A iniciativa integra uma cadeia que oferece acesso à reciclagem para 100% dos clientes da marca, por meio de mais de 400 pontos de coleta físicos, 34 boutiques da marca que recebem cápsulas usadas e um serviço gratuito de logística reversa via Correios que cobre todo o território nacional. “Hoje, temos a capacidade de receber e dar a destinação correta a todo nosso volume de cápsulas vendido no país e os consumidores, por sua vez, têm se tornado cada vez mais conscientes de suas escolhas. Acreditamos que, juntos, marca e cliente são uma força propulsora em direção a um futuro mais sustentável”, conta Mariana.

nespresso reciclagem
Existam muitos caminhos para o envio das cápsulas para a reciclagem. Foto: Nespresso

No segmento B2B, a Nespresso Brasil mantém um sistema exclusivo de logística reversa para clientes corporativos localizados em grandes centros urbanos como São Paulo e Rio de Janeiro.

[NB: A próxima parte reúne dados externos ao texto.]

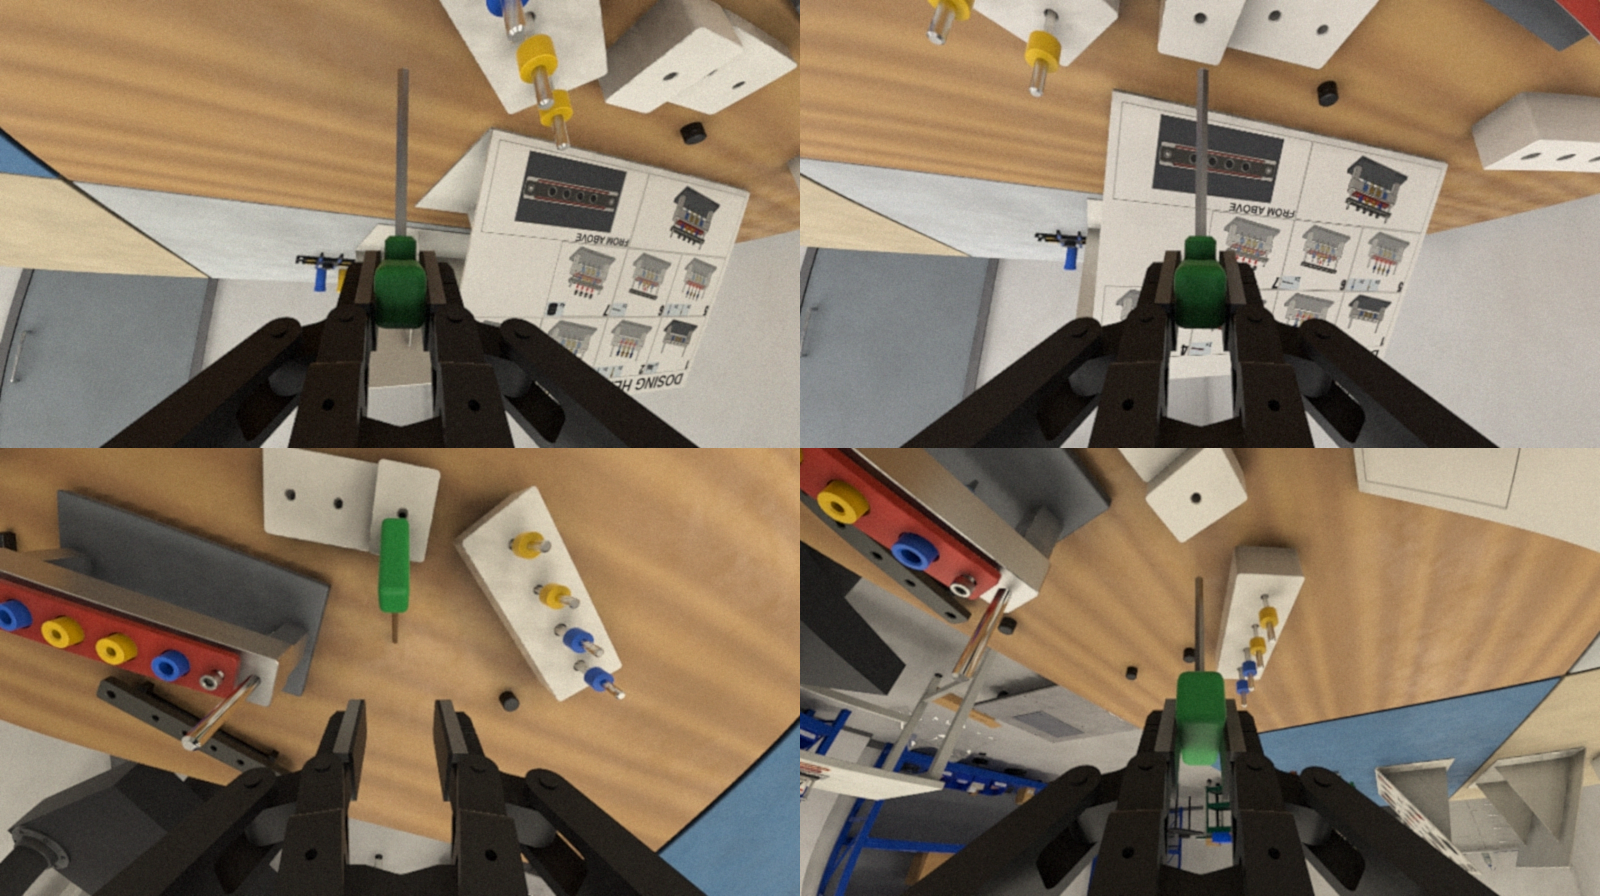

Além disso, a marca oferece um serviço via agências dos Correios: um coletor de papelão é enviado gratuitamente junto com o pedido de café, permitindo que as cápsulas usadas sejam armazenadas e enviadas de volta com praticidade e responsabilidade.

Já para clientes que consomem mais de 5 mil cápsulas por mês, a marca disponibiliza o serviço personalizado do Recycling Car, ampliando a eficiência da coleta e fortalecendo práticas sustentáveis no ambiente corporativo.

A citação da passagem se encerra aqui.